E assim, depois de uma viagem tranquila em que as meninas aproveitaram para fechar os olhos e o Tomás foi sempre a fazer-me companhia a conversarmos sobre as estradas, os carros, os ninhos de cegonhas que se vêem na nacional e as vaquinhas, e o inevitável assunto, as árvores queimadas; interessante conversa durante a viagem com uma criança de 5 anos :) chegámos ao Cercal cerca das 9:20. 
Depois dos preparativos finais, hora de reunir a equipa OCS ProAventuras presente para a foto da praxe

Pouco faltava para as 10h quando nos dirigimos para a caixa de partida. Posicionei-me na zona da frente, e aguardei calmamente os último minutos antes de soar a buzina com a ordem de partida.

Sendo esta uma prova que se desenrola em estradões e sem dificuldade técnica, eram inúmeros os atletas de estrada presentes, pelo que o ritmo inicial foi logo muito rápido. 
Arranquei e não me entusiasmei a ir atrás de ninguém, e segui ao meu ritmo, ainda assim alto, mas o objectivo que trazia para a prova era mesmo esse: seguir num ritmo alto mas que me mantivesse confortável. Depois do fracasso que foi a Maratona de Lisboa queria ver em que estado estava! 

O percurso em si não tem grande história, é a rota vicentina e praticamente sempre estradão, sem dificuldade técnica alguma. A novidade nesta prova era a presença da Ana Bela e dos miúdos, que fizeram uma festa enorme quando passei de volta no Cercal já com 7k e sabe tão bem tê-los ali tão perto, e novamente ao chegar à Ilha do Pessegueiro os 4 à minha espera <3

E foi daqui até chegar a Porto Covo a maior dificuldade da prova e que, na minha opinião, era evitável: cerca de 3km pela praia e depois pelas falésias e onde era impossível correr. Depois de 22km a correr abaixo de 5'/km aqui o ritmo baixou imenso e "estragou" os tempos finais. Mais do que isso, penso que não acrescentou interesse ao percurso, porque tal como eu, havia mais atletas a reclamar e insatisfeitos com esta opção da organização.

Houve uma altura (enquanto não soube que acabaríamos pela praia!) que tinha a certeza que acabaria a prova com menos de 2h, o que seria brutalíssimo! Ainda assim, acabei com 2h05' o que é brutal na mesma. Admito que fiquei um pouco frustado por, apesar de ter feito uma boa prova, ter ficado apenas em 30º da Geral, mas contente por ter acabado muito bem; um mix de sentimentos!!

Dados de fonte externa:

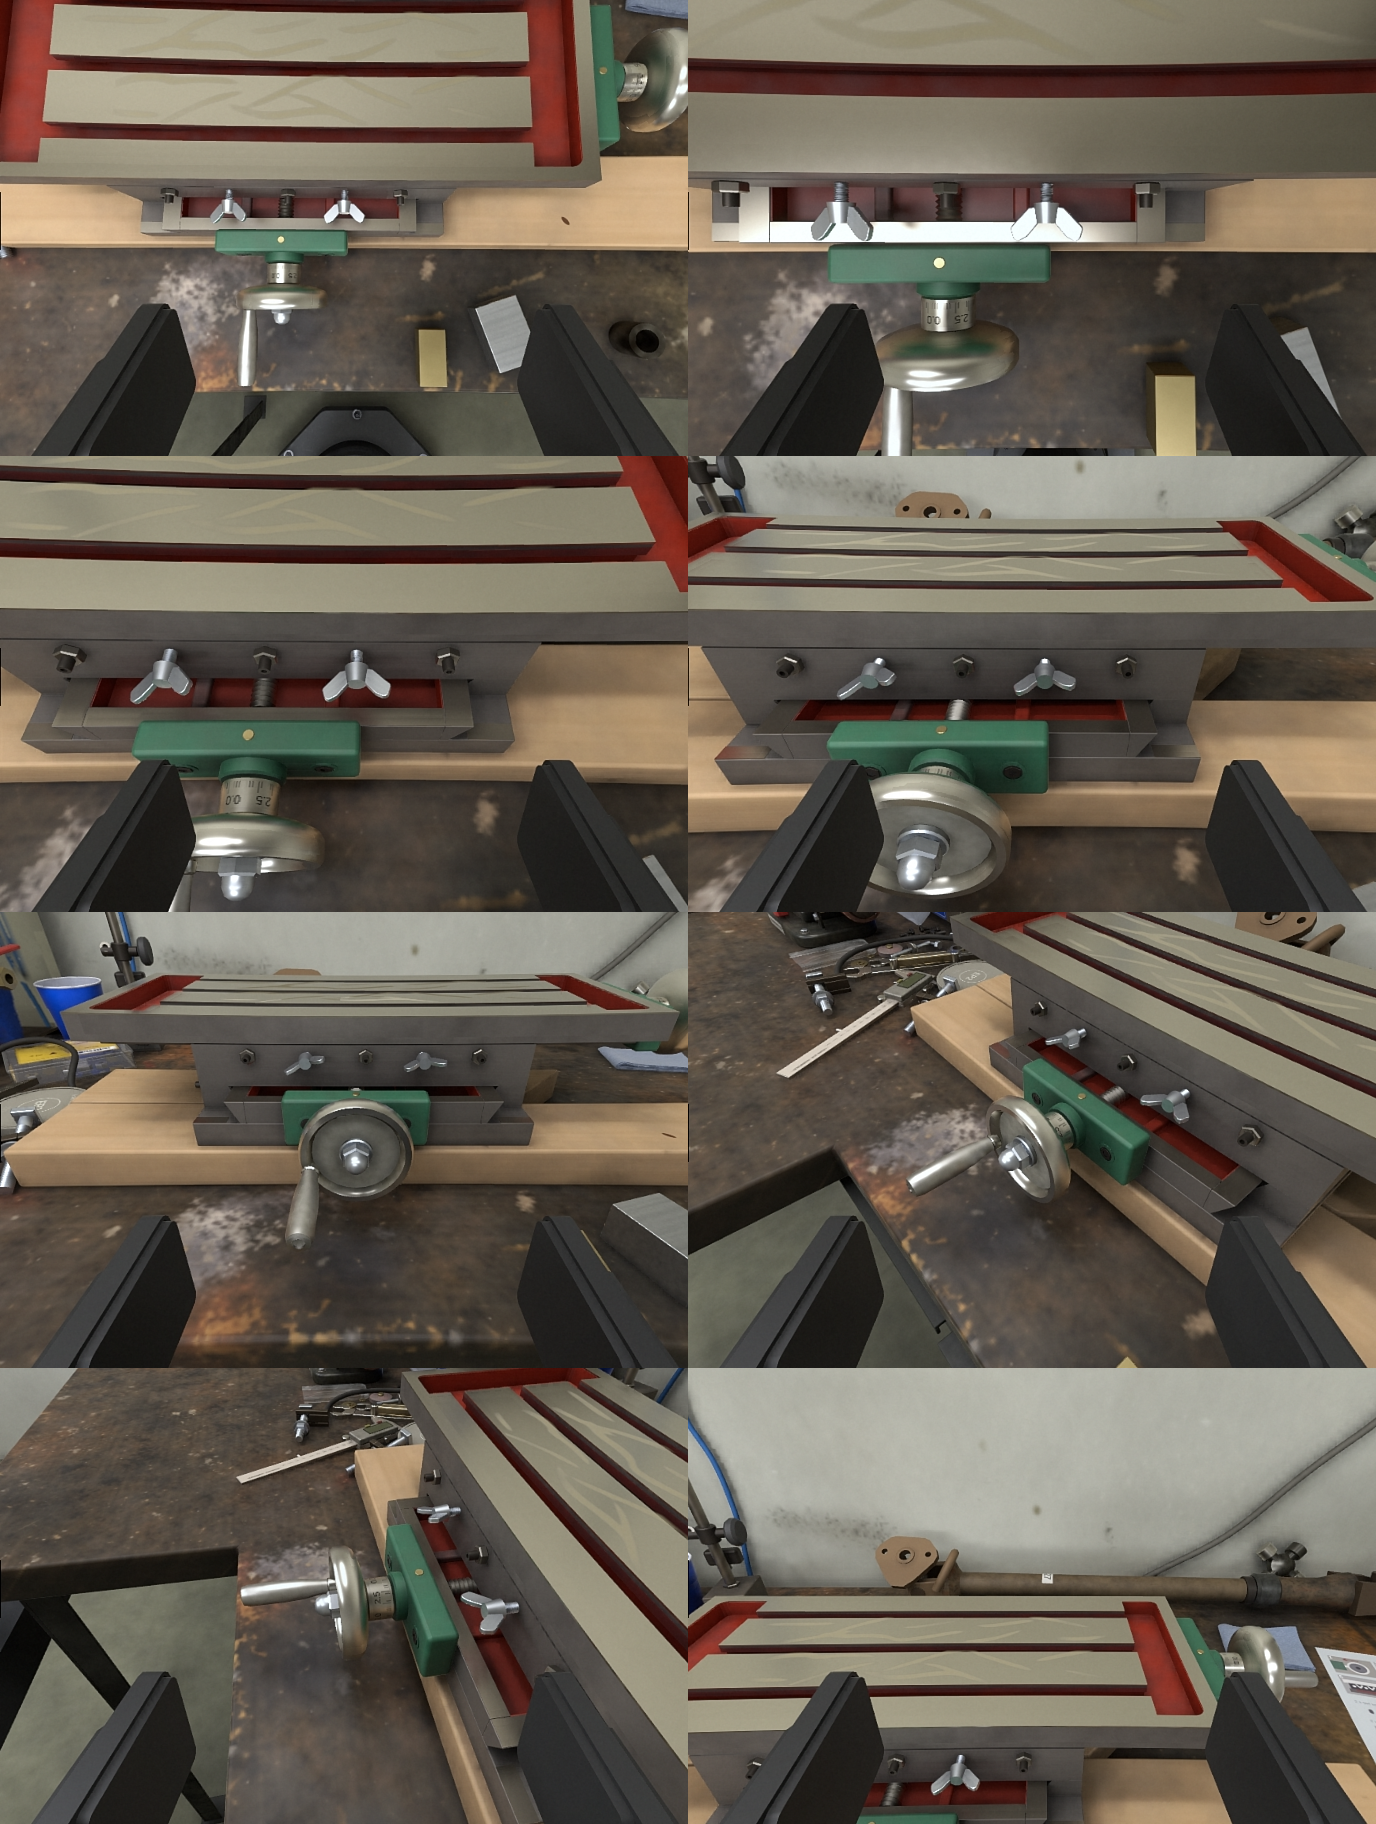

Em relação à organização / prova, houve certos pontos do percurso em que a marcação era insuficiente, e os abastecimentos ( eram 2 nos 26k mas não parei em nenhum ) ouvi dizer que eram bons para quem queria manter a linha. Como referi atrás, aquela parte da praia era evitável, e no final os banhos no pavilhão minucipal, numa prova com apoio de vários municípios, foi com água fria; por sorte apanhámos um dia de Verão em finais de Outubro!!

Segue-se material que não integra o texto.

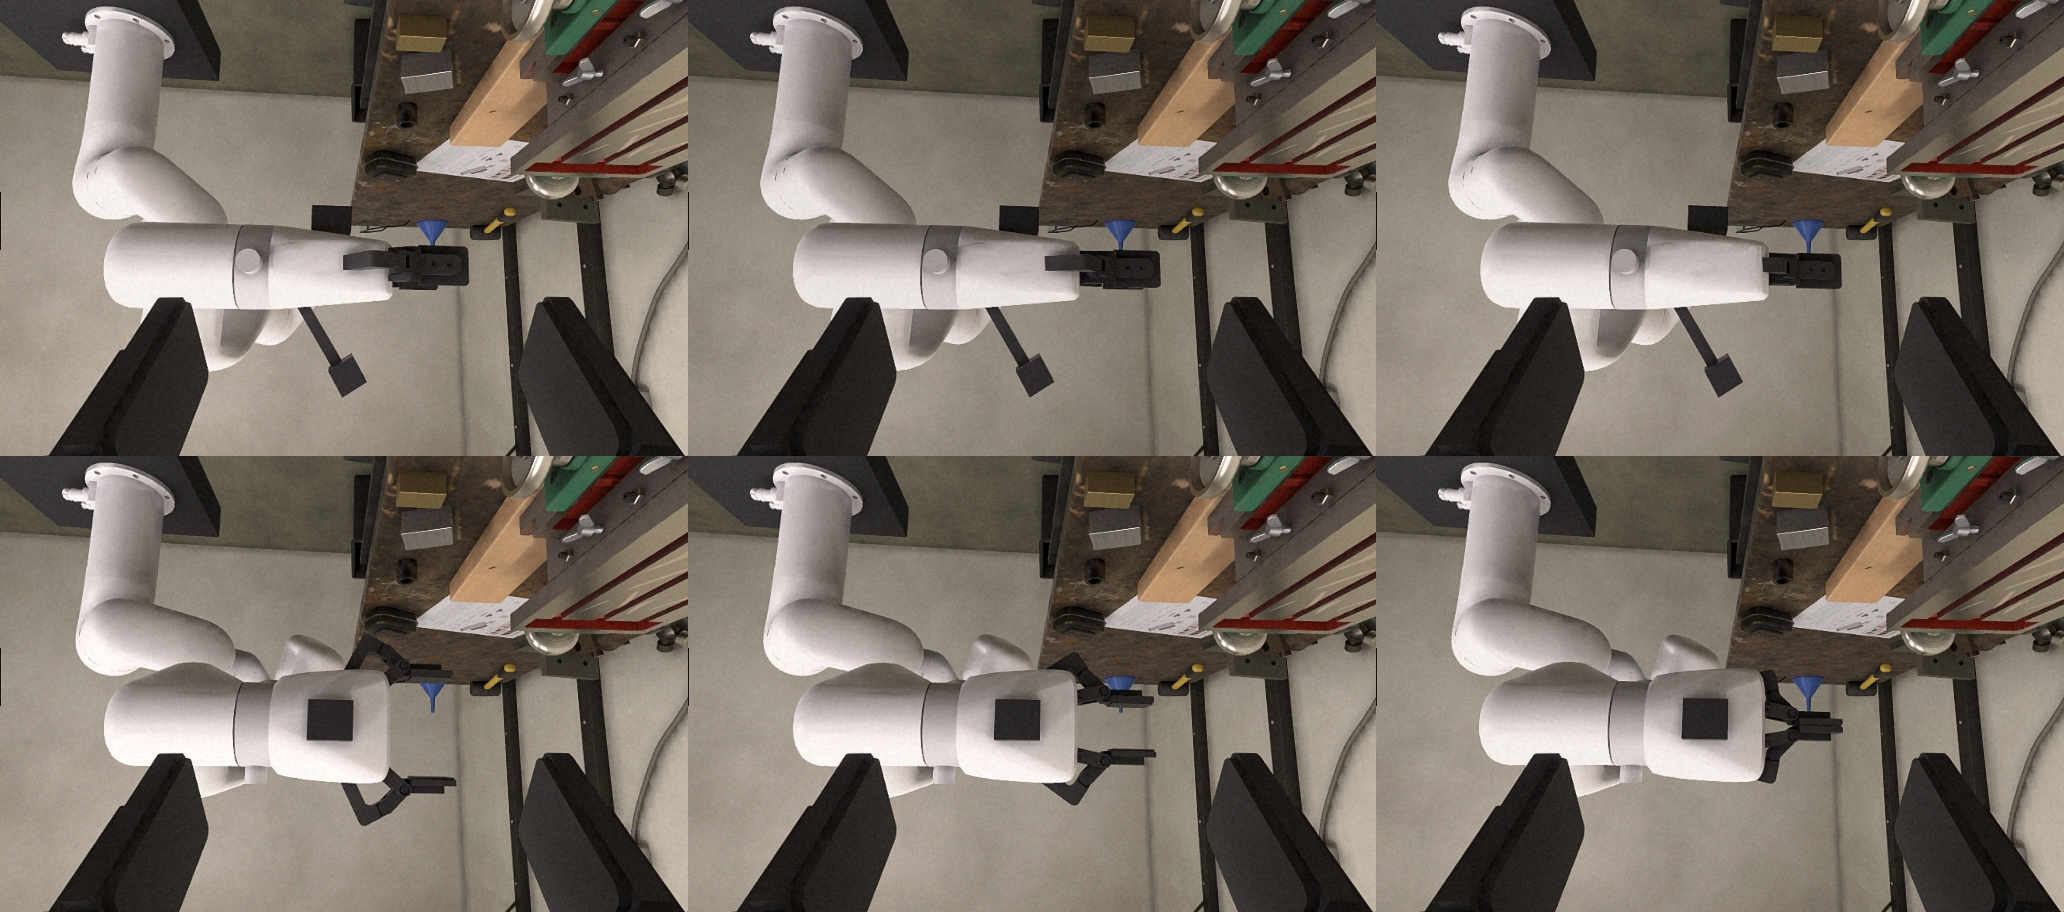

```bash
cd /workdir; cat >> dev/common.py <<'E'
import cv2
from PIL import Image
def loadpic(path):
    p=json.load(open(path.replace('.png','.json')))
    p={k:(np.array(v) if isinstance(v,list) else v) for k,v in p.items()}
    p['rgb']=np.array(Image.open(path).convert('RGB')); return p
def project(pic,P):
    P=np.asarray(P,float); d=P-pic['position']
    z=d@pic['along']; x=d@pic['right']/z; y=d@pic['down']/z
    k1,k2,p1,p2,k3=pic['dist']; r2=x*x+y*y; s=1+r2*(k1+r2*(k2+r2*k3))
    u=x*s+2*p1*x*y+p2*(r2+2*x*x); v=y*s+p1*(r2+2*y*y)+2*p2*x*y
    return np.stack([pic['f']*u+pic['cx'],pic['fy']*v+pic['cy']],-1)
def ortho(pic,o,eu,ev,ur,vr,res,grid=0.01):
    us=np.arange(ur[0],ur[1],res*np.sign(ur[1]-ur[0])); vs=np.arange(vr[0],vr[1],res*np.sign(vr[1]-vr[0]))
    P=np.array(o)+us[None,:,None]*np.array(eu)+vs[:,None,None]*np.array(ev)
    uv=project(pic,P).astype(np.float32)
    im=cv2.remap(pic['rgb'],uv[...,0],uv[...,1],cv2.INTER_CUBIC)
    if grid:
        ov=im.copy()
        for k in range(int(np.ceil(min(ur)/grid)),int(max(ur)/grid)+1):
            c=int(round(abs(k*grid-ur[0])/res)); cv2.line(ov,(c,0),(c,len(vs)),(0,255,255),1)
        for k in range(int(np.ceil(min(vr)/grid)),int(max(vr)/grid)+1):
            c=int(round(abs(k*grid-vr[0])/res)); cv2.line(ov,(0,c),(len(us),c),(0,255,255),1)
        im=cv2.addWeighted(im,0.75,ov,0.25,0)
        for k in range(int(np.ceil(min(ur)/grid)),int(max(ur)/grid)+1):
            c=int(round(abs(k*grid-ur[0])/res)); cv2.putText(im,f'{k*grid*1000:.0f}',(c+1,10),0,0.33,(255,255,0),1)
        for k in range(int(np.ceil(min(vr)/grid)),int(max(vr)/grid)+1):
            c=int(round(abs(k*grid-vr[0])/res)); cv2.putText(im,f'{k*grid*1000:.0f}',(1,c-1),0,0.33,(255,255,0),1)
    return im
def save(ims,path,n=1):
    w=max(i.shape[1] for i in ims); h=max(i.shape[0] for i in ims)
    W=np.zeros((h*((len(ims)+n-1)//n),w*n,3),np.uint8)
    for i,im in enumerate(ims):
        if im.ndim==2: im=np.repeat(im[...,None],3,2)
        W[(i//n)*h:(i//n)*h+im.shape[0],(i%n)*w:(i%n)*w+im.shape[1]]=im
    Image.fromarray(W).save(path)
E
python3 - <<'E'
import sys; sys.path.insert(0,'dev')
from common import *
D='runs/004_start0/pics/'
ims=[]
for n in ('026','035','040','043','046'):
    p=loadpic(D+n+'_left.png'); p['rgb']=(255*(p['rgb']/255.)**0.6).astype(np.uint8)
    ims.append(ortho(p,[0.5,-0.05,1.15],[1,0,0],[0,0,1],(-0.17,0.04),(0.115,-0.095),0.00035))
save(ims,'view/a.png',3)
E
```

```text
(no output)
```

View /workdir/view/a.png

sexta-feira, 20 de outubro de 2017

Rock'n'Roll Maratona de Lisboa 2017

A vida é como um livro feito de capítulos, e em que no final de cada um há um ensinamento a aprender. Neste capítulo da maratona, e apesar de já não ser a 1ª, há várias coisas que tenho que retirar para não se repetirem no futuro...

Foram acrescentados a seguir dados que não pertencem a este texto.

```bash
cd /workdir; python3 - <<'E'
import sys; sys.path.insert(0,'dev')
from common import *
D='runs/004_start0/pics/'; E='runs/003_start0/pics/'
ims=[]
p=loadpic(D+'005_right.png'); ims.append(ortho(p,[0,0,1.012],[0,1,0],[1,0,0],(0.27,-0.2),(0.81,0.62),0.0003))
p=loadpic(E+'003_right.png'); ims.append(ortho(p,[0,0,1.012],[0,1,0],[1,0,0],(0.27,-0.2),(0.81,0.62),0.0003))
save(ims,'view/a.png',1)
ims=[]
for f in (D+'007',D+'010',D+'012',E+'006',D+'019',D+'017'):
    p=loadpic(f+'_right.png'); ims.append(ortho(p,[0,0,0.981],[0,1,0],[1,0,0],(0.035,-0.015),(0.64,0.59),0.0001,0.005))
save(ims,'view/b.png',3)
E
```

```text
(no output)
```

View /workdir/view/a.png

Tal como no ano passado, andei quase até às últimas a decidir se ia ou não à maratona. Sensivelmente a um mês da prova, comprei um dorsal a uma pessoa que não poderia ir, e vendi-o um par de dias depois (pelo mesmo valor!!) porque soube que a minha empresa ia pagar a inscrição a quem quisesse ir :)

No referente à preparação, no último mês dediquei-me exclusivamente a preparar esta prova: deixei de ir pra serra, e substituí esses treinos por outros longos de estrada. Com o aproximar da data a confiança aumentava, estava a sentir-me bem nos treinos, e com isto estabeleci o objectivo de baixar o tempo do ano passado, das 3.35 para um tempo a rondar as 3.20 / 3.25. Para conseguir isso, a estratégia passava por juntar-me ao grupo da banedira das 3:30 até à zona de Algés e depois, se as pernas o permitissem, descolar para tentar então baixar o tempo.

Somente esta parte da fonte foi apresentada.